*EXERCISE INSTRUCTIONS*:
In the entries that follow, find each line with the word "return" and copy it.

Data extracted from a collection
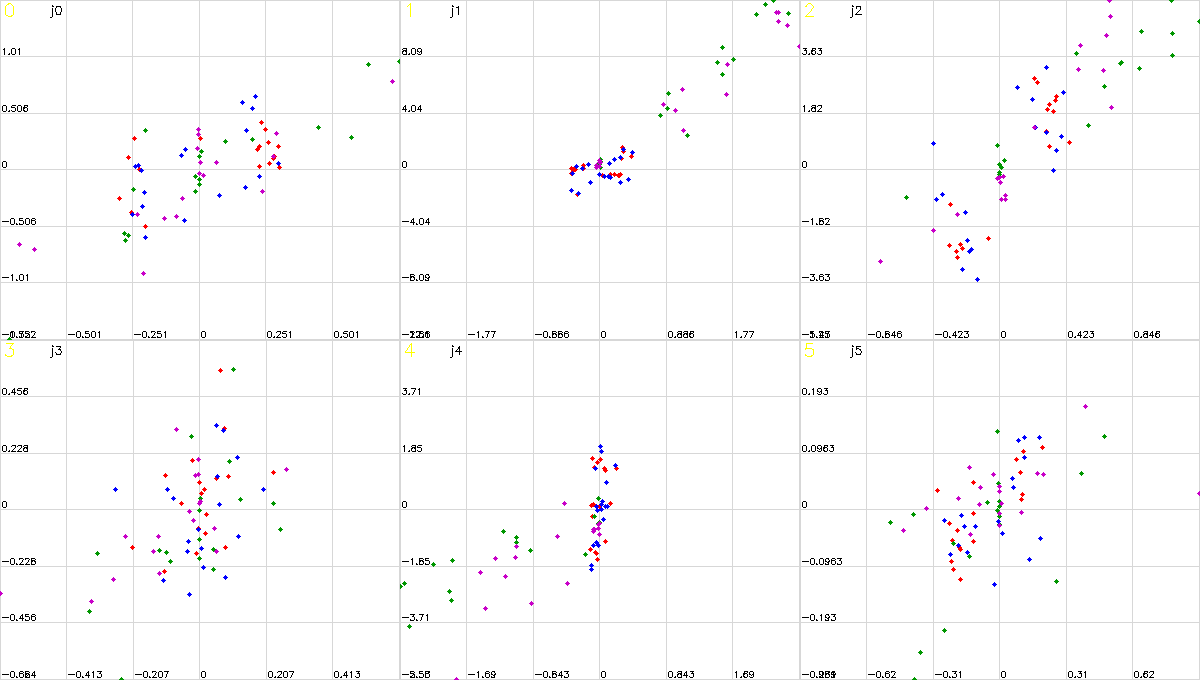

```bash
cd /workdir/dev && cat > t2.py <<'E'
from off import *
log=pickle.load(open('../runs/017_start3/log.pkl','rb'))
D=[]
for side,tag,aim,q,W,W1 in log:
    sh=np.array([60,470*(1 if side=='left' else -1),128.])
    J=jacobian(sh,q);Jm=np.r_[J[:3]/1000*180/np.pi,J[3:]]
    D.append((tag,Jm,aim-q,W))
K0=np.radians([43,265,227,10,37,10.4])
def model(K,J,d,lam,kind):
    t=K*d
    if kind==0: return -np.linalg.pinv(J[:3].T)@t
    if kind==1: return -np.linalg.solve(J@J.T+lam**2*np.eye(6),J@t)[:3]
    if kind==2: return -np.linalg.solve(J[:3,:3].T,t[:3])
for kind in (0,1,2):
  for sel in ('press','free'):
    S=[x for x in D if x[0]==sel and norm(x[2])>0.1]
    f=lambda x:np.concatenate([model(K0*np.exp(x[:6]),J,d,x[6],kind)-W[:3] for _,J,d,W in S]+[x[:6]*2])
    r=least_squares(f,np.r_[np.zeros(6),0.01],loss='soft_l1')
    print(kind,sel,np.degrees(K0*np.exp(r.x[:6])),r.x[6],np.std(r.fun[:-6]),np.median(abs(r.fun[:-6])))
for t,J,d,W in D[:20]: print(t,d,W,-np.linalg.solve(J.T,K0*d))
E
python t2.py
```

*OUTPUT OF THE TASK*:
    if kind==0: return -np.linalg.pinv(J[:3].T)@t
    if kind==1: return -np.linalg.solve(J@J.T+lam**2*np.eye(6),J@t)[:3]
    if kind==2: return -np.linalg.solve(J[:3,:3].T,t[:3])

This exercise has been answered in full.